High similarity between Sac7e and Sso7d meant that the same (GGGGS)4 linker could be used. Determination of which mutations to make came from in silico experimentation using YASARA modelling software with the FoldX extension.

Based on what was learned in the previous engineering cycle, we used the pET24d vector again. According to our YASARA trials, Gibbs free energy at residues K549W, K582L, and Q584L before and after mutation measured from 0 kcal/mol (initial) to -0.126 kcal/mol, -1.63 kcal/mol, and -2.039 kcal/mol, respectively (final).

How to use new software (ex. YASARA) was learned during this final phase of engineering our modified Bst DNA polymerase. While we were able to fully express this new protein, the purified sample was not seen on the Western blot. Therefore, difficulties involving purification methods (in our case, nickel chromatography) were also observed.

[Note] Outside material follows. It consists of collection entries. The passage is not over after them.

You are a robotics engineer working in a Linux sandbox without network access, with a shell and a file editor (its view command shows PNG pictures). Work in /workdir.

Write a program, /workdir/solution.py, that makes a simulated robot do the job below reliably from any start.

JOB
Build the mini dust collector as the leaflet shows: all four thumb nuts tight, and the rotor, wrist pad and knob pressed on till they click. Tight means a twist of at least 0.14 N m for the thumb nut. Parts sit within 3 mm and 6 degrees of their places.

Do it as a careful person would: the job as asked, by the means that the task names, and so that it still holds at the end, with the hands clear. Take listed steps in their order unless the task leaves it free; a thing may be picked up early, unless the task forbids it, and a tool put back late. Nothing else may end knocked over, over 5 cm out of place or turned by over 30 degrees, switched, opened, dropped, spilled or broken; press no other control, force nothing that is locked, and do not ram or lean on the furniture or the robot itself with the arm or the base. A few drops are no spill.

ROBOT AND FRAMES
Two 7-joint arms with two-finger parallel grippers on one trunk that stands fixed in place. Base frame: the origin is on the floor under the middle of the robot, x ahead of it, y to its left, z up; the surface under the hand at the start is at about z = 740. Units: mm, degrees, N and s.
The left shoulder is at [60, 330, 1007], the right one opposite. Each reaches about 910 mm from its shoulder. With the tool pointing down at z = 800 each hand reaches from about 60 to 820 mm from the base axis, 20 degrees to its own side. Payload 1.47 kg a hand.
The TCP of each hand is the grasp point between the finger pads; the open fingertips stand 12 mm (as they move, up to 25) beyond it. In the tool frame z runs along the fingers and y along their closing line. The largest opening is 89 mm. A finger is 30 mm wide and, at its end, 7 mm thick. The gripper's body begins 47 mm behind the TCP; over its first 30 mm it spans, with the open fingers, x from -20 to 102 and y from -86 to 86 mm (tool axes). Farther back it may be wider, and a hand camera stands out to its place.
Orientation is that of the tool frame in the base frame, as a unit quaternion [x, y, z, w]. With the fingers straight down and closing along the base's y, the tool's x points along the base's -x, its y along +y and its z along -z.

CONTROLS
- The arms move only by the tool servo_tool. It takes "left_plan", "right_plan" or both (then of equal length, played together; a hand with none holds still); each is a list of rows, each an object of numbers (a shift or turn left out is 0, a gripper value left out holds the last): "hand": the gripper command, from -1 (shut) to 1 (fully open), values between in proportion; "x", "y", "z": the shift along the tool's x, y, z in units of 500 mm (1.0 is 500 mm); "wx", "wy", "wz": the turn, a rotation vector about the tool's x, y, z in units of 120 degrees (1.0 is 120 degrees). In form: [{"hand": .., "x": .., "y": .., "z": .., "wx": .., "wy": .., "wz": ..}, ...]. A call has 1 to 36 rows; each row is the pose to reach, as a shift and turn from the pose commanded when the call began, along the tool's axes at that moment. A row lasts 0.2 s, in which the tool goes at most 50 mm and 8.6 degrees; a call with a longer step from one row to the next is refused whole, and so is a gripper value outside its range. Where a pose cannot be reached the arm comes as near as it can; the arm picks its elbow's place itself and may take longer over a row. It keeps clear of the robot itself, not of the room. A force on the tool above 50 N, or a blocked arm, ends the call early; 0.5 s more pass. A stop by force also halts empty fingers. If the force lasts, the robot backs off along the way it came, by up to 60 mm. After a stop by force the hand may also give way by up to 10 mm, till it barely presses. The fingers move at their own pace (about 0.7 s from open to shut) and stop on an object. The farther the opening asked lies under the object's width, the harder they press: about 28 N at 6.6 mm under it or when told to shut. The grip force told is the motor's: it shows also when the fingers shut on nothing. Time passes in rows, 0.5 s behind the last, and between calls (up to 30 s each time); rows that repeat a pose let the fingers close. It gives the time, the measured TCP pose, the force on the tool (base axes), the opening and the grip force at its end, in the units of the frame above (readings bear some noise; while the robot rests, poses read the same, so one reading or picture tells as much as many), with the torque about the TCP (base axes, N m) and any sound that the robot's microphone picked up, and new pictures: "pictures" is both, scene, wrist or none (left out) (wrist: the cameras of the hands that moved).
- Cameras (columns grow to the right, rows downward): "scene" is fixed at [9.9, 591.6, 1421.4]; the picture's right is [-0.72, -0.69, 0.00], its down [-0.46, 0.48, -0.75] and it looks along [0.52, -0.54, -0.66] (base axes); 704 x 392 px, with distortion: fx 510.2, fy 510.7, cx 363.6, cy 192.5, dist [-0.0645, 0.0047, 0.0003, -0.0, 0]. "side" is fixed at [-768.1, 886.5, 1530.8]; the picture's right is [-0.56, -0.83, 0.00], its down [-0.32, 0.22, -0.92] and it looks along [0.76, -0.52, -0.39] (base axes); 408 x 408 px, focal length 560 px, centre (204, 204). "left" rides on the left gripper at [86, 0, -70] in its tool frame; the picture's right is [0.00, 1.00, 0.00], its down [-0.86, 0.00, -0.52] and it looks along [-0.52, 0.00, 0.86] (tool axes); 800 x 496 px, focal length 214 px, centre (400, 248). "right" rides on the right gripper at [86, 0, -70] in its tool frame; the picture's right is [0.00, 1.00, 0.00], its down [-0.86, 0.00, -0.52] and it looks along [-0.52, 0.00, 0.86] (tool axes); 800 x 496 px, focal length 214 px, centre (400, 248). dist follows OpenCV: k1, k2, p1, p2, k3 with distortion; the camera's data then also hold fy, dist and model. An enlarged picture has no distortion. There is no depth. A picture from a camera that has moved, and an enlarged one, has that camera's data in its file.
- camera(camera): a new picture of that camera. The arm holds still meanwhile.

Our kettle device used multiple iterations from start to finish. The original idea for the filtration portion of the project was intended to be an on-tap filtration system. This device would screw on to any faucet at home and work to filter out heavy metals and bacteria just like the kettle does now. After design changes and consulting with stakeholders, our goals shifted which meant our project did too, which led us to eventually design a kettle. Throughout the entire process, the design of each part had to be sketched, 3D modelled using CAD softwares, and toleranced for manufacturing or 3D printing. Each part had to be able to fit into another tightly without leaving too much space in between or not enough space causing an interference fit. The temperature sensor for the kettle was also modelled using Tinkercad before purchasing and building our circuit. We used the software to predict the voltage outputs from our microcontroller, as well as to ensure the circuit ran without any shorts or breaks.

Once each CAD model was designed, we would then have them 3D printed and connected to other parts to make sure they fit together snuggly using mainly nuts and bolts. Due to the inaccuracy of some vertical 3D printed holes, some prints would need to be scaled slightly larger to leave enough room for bolts to fit through. We would also physically measure each print down to a hundredth of a millimetre to ensure the next part we created would be accurate with previous part. Circuit components were assembled using mid-sized breadboards and electronic components were wired using jumper wires.

Once parts were made and assembled, we would physically test parts to help make improvements. Three main tests for the kettle came from the heat plate, the temperature sensor, the mechanical filter and the kettle.

The heat plate first was tested using basic thermodynamic principles, and we used this to predict how hot the water would get from the plate with the given thickness of the kettle’s base, the power of the hot plate, the material of the kettle (aluminum), and the volume of water. Once we modelled this and made sure it would be possible in theory, we moved on to physical tests using our heat plate with our aluminum kettle and compared the results.

The temperature sensor was built and ran using the Arduino IDE controlled by an Itsy Bitsy M0 express. The circuit was tested using the microcontroller to make the LED’s turn on and off when the temperature reached a certain point. During said tests, we had to compare the temperature with an actual thermometer to calibrate the senor to get accurate readings.

The mechanical filter and kettle were parts we couldn’t predict using software and required us to physically test it for the best results. To do this, we would run 1 cup of water through the filter and recorded the time it would take to fully clean the water. For the kettle, we took 500 ml, 1L, and 1.5ml of water and recorded how long it took for the water to reach its boiling point.

Once we had tested all aspects of our kettle theoretically and experimentally, we would then look for ways to improve upon our design to make it smaller, faster, tighter etc. For the kettle this involved new CAD models, sketches, ideas, and testing different solution to the same problem.